In discussing how I think fear subverted the sharing, caring way of life that most hunting-gathering societies enjoyed (replacing it gradually, insidiously with a life ruled progressively by acquisition, competition, subjugation, and fear itself), it is important to remember that mine is -- at very best -- a grossly simplistic notion of what might have happened, beginning with the development of language.

Development of Language
Of all the gifts of life, language is one of the most incredible. Through language, we can create, examine, and test concepts, those intangible figments of human thought and imagination. Concepts, such as love and fear, can only be qualified, not quantified; only interpreted, not measured. And concepts can be reinterpreted hundreds, even thousands, of years after they were first conceived, uttered, and written. Language thus guides thought, perception, and our sense of reality by archiving knowledge—and our cultural sense of fear.

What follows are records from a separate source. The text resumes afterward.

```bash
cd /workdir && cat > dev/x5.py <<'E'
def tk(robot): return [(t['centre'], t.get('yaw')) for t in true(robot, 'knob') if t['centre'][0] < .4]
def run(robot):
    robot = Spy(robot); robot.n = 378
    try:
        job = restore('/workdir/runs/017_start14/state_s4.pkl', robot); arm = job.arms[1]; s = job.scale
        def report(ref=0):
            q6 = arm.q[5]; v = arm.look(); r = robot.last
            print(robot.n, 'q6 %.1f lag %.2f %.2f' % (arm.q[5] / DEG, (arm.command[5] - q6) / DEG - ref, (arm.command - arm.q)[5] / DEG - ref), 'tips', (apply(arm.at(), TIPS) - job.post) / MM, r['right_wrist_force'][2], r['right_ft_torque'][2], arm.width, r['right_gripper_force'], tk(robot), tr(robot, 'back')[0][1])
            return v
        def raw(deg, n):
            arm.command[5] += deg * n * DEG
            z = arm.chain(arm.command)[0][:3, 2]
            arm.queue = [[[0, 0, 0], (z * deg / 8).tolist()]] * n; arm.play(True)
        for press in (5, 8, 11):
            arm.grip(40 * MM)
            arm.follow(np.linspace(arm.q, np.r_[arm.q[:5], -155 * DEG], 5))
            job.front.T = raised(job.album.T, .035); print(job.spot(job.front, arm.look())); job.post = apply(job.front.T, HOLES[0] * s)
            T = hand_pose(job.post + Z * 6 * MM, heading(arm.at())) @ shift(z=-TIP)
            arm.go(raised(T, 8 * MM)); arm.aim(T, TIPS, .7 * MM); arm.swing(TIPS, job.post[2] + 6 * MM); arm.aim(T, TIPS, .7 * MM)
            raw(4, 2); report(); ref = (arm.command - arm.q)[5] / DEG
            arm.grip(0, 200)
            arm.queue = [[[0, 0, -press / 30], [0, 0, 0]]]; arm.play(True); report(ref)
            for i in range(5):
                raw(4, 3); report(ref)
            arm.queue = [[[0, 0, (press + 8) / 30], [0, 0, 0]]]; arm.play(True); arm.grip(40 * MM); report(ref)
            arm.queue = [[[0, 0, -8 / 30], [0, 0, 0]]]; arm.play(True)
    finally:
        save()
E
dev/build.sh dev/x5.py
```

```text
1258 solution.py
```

Knowledge, in turn, is the storehouse of ideas, and language is the storehouse of knowledge. Language therefore allows each succeeding generation to benefit from the knowledge accrued by generations already passed, as well as their perceptions of love and fear. Language is a tool, a catalyst, a bequest from adults to children -- that based on love is a gift, whereas that based on fear a curse. Moreover, language allows each generation to begin farther up the ladder of knowledge than the preceding one. Language is an imperative for our survival because the tenets of society are founded on it. As well, our understanding of Nature, and our place therein, is founded on knowledge conveyed through language. We simply must understand one another if our respective societies are to survive.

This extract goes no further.